Some of the conversation we are having right now is based in reality: in many quarters, the opposition to same sex marriage in the (not-at-all monolithic) Black community is theologically based. It takes a literal reading of Leviticus to get there, and I’m a totally non-literal lover of Scripture. But I also imagine several things: first, that there is what’s in the Good Book, versus what’s going on in real life–thus the persistent reality of African-American congregations populated with a host of gay and lesbian people who neither ask nor tell. Second, there is the legacy of racism, expressed via a horror among African Americans about any kind of sexuality that would even hint of our “abnormality,” and thus our non-humanity. Remember that, for centuries, we were the people who were the object of sexual fantasy and nightmare. We were exotic and unusual and dirty and bad and other. So many of us have, for a very long time, overreacted by being totally “straight-life” when it came to issues of sexuality. (Any black woman who’s been present for a late-night conversation about the boundaries around oral sex will know what I mean!)
Those of us who have learned to let go of the public relations version of black sexuality, however, and be our true selves, whatever our sexual preferences, nonetheless partially recognize the drill.
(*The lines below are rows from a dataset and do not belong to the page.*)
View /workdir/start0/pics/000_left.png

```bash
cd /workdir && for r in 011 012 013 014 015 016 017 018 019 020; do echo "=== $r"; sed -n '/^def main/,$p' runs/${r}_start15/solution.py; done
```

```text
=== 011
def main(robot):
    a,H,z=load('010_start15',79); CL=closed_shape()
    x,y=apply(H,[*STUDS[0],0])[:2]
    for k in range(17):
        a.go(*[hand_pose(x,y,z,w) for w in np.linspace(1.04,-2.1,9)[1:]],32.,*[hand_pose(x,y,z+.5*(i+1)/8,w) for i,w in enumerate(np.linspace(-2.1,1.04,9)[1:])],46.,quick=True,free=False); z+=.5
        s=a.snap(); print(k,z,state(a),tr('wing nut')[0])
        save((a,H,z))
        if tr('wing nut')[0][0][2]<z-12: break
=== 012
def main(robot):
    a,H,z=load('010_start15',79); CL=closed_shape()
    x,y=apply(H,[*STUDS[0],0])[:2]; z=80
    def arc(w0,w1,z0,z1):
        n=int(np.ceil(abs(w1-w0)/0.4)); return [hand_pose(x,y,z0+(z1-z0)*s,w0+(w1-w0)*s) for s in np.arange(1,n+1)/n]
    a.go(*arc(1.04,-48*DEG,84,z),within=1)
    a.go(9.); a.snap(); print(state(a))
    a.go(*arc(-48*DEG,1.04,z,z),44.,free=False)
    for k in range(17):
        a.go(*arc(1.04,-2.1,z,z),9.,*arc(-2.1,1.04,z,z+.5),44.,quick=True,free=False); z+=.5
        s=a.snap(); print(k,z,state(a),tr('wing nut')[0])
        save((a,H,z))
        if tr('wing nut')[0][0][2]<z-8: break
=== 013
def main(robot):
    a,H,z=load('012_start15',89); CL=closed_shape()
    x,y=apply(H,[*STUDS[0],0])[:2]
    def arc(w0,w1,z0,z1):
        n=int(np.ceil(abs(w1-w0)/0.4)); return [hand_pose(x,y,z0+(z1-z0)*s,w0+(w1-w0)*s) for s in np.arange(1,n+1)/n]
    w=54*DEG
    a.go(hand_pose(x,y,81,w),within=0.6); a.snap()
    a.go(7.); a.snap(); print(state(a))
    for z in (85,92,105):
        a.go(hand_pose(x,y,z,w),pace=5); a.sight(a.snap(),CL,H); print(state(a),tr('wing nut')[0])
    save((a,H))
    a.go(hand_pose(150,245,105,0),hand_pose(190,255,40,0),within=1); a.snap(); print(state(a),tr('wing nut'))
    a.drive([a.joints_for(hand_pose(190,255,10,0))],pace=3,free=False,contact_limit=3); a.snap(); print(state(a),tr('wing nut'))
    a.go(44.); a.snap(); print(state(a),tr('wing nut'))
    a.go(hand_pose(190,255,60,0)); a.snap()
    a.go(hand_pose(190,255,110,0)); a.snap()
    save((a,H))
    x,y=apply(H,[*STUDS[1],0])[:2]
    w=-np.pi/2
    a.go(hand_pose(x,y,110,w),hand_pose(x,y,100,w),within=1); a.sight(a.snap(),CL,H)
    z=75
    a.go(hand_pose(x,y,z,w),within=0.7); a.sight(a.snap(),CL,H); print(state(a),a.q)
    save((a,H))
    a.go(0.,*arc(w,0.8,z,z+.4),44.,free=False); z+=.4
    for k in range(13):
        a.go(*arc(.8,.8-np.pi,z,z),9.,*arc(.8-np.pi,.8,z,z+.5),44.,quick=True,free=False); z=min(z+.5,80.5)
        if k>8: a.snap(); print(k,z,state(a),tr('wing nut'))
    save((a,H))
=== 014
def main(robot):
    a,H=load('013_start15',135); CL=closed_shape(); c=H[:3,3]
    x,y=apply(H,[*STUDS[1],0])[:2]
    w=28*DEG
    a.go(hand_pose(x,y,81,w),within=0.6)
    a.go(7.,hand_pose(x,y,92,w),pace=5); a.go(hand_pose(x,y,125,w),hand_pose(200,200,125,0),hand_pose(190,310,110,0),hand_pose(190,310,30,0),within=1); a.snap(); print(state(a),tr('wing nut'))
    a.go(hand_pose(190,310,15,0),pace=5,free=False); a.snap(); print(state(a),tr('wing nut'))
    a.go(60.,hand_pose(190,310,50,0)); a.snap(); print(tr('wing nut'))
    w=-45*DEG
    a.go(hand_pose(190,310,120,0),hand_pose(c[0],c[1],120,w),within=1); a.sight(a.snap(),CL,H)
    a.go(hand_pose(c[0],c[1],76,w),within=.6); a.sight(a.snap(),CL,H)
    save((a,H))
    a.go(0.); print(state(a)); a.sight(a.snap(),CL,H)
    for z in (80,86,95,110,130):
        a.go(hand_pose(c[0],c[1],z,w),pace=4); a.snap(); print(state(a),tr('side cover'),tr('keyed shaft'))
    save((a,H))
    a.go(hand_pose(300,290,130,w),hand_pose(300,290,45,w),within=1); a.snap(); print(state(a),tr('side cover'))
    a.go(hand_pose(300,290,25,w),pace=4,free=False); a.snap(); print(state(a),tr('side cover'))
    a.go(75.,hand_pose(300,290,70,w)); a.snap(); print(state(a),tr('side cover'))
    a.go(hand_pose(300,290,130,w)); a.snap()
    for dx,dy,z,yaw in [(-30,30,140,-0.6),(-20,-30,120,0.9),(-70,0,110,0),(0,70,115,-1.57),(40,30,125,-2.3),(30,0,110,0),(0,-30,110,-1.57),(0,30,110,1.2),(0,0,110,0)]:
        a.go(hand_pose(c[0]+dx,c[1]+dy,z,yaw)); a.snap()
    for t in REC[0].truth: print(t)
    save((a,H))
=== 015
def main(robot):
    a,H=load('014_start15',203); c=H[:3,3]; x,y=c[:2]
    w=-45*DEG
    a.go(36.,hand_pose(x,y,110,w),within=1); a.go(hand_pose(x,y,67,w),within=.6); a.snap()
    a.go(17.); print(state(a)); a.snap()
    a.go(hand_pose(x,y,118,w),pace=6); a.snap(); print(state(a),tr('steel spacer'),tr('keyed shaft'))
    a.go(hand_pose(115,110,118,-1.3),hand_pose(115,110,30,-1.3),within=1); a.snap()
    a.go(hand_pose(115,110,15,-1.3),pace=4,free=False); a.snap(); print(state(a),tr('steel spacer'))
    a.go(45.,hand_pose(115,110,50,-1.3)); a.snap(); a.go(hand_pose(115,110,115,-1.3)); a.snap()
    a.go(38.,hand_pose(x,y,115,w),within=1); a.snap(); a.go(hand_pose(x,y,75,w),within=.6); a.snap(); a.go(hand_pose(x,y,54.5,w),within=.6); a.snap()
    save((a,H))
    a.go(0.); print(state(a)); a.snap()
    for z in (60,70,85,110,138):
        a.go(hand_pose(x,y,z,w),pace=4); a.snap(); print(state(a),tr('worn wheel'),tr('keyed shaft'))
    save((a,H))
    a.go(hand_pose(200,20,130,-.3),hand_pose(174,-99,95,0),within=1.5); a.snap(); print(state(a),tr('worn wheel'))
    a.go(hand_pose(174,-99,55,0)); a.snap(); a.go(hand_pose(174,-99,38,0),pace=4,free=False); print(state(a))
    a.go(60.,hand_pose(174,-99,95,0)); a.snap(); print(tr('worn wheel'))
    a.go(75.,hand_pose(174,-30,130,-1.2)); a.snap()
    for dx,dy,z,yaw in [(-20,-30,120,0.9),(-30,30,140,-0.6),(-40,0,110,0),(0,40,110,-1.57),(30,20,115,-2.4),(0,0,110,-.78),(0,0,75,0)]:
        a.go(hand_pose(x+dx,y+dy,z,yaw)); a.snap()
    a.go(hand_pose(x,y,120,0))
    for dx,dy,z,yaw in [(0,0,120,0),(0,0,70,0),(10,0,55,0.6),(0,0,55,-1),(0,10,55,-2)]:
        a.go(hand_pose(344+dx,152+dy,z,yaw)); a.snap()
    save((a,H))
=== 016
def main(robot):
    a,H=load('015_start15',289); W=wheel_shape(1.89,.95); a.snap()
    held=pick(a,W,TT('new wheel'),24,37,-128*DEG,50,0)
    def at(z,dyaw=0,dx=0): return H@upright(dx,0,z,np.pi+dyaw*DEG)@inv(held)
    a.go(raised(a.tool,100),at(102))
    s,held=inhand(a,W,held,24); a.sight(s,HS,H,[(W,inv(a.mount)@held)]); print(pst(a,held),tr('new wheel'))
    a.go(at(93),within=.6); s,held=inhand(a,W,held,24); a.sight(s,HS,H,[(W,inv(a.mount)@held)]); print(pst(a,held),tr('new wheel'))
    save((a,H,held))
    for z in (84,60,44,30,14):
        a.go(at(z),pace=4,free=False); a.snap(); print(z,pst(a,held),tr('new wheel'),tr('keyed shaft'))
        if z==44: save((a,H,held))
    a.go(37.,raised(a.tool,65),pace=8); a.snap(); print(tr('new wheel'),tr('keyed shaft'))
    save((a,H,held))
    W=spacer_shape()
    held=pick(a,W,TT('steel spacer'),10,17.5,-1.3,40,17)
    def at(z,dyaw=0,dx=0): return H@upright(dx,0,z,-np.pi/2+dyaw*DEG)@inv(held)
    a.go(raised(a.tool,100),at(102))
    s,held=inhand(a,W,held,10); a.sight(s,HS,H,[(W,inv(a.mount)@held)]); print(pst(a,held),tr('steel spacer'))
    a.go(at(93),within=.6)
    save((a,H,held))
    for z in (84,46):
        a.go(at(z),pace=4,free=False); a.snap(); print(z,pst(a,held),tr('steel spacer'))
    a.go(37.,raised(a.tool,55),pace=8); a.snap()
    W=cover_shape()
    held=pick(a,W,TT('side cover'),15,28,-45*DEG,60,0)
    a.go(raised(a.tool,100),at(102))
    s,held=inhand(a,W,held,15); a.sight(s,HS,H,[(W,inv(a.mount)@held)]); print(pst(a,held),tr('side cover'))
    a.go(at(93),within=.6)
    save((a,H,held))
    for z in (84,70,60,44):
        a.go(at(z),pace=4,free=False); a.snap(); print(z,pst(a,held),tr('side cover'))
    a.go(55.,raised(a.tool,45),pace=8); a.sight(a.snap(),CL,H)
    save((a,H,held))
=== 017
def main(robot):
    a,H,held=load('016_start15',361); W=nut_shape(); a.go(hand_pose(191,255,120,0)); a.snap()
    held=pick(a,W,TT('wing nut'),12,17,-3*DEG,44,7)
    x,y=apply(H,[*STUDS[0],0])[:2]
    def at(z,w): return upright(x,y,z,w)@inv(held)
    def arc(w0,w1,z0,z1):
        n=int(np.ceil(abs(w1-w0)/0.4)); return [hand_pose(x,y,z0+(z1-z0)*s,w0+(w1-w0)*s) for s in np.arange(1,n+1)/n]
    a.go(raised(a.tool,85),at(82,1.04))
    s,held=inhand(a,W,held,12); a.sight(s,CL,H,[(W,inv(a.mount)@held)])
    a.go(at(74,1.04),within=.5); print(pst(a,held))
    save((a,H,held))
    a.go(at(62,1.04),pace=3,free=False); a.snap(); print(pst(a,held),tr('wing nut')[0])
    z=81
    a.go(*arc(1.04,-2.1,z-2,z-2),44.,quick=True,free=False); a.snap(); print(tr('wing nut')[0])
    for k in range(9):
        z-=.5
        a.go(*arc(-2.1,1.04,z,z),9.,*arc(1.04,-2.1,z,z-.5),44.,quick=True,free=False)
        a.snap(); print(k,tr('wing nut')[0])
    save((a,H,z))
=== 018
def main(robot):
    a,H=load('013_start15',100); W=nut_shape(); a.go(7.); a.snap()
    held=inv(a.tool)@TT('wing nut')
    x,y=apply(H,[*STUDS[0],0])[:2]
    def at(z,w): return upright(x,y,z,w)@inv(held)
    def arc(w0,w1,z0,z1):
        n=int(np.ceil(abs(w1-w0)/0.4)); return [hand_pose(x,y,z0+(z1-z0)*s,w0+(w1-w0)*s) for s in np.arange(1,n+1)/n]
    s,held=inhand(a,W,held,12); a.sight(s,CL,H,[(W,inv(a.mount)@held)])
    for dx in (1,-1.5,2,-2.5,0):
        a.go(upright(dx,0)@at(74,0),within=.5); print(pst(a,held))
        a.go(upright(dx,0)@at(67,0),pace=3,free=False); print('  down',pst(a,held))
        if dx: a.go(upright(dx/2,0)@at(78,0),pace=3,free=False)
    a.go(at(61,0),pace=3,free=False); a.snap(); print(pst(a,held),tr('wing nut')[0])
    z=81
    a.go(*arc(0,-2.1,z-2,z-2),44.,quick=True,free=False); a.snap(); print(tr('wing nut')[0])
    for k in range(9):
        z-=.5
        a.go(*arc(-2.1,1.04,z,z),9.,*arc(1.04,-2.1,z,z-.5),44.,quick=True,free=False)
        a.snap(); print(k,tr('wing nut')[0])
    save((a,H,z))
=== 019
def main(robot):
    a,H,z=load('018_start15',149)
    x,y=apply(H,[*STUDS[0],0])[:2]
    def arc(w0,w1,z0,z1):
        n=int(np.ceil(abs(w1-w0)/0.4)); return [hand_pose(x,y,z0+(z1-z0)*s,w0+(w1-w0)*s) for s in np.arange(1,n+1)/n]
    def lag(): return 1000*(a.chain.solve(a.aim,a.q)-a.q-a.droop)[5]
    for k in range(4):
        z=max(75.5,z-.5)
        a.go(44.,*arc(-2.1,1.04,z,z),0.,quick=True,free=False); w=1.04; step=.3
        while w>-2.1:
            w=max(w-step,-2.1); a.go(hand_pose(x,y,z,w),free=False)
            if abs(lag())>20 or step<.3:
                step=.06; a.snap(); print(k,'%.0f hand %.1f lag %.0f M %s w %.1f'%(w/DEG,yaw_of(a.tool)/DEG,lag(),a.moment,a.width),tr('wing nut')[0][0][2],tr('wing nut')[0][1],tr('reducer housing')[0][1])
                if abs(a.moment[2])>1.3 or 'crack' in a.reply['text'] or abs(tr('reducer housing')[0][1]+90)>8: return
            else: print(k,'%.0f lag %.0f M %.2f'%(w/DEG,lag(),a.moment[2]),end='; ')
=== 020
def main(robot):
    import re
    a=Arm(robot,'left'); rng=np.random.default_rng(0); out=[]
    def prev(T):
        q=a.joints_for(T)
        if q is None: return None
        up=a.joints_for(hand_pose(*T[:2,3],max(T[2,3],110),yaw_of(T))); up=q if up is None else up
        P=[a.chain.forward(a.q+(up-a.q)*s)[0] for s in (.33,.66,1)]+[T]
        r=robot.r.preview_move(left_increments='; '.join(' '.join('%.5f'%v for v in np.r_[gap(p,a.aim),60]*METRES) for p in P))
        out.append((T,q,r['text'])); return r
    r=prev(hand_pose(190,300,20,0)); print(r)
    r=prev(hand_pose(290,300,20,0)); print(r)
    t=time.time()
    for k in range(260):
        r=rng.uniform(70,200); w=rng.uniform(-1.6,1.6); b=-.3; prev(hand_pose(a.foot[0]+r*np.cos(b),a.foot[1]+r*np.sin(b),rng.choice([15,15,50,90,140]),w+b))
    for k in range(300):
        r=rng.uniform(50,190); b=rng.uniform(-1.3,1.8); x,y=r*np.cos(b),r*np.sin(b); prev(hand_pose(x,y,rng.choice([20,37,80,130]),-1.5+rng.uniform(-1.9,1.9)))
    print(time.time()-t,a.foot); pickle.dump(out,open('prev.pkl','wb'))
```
Ours is also a recognition of the breadth and depth of sexuality and love, combined with real-life exposure to men who have loved men and women who have loved women longer than some of us have been in the world. And some of us continue to understand that nothing—least of all, sexuality—absolutely nothing, can separate us from the love of God. As a minister, it is this nuanced understanding I am working and praying for!